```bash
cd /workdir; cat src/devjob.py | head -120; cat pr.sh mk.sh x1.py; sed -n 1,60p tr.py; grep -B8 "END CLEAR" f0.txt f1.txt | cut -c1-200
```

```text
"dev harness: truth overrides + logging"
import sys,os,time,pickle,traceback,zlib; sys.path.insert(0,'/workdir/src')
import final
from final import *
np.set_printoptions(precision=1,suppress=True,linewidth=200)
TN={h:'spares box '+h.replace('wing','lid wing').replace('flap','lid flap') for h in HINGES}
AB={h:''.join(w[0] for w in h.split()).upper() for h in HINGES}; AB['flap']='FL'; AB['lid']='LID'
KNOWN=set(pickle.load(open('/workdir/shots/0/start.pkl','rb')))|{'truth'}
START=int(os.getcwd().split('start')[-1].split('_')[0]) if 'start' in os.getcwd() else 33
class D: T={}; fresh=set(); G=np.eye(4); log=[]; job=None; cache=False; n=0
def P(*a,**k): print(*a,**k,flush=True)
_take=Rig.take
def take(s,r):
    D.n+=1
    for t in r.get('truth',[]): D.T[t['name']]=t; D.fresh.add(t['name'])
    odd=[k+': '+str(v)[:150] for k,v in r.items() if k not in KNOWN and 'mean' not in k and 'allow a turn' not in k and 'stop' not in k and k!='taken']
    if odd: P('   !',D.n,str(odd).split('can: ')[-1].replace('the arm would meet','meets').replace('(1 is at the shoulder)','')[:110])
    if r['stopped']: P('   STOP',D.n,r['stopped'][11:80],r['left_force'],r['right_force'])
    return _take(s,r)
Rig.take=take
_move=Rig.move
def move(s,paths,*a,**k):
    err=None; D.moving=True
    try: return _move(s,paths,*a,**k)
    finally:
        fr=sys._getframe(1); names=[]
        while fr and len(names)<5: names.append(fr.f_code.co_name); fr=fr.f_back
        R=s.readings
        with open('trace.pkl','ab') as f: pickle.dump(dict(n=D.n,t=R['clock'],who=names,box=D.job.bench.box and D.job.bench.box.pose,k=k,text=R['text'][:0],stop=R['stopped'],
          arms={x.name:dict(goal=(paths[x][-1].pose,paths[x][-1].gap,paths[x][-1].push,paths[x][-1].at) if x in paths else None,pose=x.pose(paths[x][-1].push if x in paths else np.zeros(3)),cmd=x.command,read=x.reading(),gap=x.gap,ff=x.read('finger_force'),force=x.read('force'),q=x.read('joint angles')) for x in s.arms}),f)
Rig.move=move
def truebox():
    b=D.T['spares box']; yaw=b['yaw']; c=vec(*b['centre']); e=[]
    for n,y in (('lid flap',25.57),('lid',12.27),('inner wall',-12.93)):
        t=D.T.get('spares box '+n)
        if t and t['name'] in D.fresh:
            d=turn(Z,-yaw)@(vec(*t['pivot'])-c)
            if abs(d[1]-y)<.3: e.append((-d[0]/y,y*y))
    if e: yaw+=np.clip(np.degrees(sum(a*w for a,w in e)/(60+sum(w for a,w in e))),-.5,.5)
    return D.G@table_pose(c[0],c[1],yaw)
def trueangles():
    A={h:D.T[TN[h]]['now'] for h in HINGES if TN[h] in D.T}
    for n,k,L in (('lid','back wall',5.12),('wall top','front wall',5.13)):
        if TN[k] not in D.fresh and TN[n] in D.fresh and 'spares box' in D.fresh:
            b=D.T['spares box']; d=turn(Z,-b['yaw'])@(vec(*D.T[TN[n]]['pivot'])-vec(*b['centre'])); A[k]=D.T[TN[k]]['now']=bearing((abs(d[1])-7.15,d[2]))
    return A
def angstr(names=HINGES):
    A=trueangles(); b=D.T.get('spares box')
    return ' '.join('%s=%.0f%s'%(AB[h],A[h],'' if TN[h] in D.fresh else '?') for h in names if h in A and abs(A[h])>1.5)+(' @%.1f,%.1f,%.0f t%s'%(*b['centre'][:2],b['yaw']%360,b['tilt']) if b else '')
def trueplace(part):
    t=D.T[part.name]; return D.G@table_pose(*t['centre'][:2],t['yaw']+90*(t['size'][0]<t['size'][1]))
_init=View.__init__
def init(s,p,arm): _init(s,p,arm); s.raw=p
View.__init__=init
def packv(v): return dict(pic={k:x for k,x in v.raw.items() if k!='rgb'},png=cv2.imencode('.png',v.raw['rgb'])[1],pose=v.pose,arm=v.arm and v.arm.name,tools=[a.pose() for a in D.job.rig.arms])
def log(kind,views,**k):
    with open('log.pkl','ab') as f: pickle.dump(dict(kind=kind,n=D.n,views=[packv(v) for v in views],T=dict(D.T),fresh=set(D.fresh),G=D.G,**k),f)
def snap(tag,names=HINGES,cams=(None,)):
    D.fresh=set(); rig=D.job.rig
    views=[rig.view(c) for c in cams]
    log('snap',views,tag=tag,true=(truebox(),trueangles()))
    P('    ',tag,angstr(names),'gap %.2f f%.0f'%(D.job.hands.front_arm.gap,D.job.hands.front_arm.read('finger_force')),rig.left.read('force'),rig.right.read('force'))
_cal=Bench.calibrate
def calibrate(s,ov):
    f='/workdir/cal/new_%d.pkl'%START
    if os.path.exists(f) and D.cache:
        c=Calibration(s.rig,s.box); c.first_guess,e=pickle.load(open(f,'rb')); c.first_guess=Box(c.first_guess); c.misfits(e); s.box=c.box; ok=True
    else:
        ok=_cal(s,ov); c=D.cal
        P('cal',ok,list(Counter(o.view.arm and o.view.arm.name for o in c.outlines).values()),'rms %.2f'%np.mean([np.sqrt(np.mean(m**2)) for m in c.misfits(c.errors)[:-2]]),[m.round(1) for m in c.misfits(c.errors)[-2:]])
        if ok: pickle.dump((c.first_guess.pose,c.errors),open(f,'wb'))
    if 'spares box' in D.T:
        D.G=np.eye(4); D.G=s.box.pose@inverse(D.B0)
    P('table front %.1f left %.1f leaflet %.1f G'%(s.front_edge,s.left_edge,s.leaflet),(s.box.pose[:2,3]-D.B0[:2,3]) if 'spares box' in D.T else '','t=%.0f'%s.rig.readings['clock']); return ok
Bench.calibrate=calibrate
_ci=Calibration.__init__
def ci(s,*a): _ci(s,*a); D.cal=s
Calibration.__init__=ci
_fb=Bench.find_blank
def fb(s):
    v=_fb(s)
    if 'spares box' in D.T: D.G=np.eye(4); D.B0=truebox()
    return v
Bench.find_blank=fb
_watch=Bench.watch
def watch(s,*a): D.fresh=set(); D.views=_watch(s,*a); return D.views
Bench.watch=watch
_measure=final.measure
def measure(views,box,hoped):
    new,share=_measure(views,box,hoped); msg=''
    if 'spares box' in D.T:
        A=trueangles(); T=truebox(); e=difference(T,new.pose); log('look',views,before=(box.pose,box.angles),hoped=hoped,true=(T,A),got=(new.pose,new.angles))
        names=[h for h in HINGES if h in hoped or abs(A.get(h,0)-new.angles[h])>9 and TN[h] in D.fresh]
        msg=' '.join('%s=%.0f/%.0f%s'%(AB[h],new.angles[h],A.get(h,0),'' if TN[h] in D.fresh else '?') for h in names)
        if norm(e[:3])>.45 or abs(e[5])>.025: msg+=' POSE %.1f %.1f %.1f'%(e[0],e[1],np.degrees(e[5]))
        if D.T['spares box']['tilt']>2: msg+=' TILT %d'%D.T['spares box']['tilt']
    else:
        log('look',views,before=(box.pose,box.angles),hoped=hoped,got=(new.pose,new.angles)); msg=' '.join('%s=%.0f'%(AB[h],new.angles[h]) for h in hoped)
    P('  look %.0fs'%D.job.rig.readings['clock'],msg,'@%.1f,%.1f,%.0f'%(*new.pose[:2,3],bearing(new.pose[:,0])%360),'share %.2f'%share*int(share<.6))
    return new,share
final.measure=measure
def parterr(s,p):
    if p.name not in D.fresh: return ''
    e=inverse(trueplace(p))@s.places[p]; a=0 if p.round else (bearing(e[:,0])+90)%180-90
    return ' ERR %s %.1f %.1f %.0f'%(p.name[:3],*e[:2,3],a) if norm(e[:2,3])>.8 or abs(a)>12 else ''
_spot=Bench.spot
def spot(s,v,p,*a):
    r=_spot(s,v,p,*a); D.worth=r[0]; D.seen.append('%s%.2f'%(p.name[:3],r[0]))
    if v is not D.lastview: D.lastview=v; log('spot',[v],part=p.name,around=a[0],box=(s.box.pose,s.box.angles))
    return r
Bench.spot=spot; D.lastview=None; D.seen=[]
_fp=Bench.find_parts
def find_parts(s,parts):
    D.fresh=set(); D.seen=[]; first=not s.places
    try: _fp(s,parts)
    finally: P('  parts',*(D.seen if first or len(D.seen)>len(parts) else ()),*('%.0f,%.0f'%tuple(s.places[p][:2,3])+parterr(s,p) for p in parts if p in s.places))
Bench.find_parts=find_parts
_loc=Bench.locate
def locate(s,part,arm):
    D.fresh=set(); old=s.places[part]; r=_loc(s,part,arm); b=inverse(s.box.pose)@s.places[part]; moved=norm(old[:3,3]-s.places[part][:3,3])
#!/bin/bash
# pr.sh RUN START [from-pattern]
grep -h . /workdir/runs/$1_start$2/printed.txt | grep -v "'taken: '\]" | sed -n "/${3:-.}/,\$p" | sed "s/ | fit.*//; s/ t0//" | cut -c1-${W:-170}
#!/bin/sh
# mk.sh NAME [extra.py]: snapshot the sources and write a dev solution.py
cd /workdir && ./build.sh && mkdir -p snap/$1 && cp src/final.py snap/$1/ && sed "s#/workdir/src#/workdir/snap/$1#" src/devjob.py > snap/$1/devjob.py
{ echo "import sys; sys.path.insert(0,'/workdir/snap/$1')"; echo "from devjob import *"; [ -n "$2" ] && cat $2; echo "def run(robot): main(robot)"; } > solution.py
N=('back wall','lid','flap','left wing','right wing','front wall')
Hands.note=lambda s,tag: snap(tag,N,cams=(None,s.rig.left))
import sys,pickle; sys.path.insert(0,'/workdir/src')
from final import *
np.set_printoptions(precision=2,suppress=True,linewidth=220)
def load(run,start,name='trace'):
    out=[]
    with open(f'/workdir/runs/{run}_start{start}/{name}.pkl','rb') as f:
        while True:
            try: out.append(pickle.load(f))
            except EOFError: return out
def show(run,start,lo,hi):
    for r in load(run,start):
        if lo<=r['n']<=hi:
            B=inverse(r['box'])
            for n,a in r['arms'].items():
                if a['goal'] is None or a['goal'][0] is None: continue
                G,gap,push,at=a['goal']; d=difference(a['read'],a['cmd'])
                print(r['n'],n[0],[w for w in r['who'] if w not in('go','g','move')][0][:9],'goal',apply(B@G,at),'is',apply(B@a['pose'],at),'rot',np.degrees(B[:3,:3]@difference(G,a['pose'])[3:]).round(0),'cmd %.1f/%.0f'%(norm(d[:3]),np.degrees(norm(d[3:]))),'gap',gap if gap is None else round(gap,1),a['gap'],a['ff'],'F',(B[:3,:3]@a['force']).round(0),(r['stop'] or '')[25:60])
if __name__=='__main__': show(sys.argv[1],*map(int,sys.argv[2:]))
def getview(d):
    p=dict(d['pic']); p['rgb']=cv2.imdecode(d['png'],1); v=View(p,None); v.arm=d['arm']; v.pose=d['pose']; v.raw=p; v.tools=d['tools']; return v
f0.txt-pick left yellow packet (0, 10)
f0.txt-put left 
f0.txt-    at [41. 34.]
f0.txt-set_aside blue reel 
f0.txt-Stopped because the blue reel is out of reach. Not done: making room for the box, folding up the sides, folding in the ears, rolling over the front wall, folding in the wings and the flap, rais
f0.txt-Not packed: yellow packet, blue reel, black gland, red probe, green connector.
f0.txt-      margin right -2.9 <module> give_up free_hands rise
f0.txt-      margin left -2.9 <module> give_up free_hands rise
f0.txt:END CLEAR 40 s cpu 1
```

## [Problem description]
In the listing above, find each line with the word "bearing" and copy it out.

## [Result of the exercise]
            b=D.T['spares box']; d=turn(Z,-b['yaw'])@(vec(*D.T[TN[n]]['pivot'])-vec(*b['centre'])); A[k]=D.T[TN[k]]['now']=bearing((abs(d[1])-7.15,d[2]))
    P('  look %.0fs'%D.job.rig.readings['clock'],msg,'@%.1f,%.1f,%.0f'%(*new.pose[:2,3],bearing(new.pose[:,0])%360),'share %.2f'%share*int(share<.6))
    e=inverse(trueplace(p))@s.places[p]; a=0 if p.round else (bearing(e[:,0])+90)%180-90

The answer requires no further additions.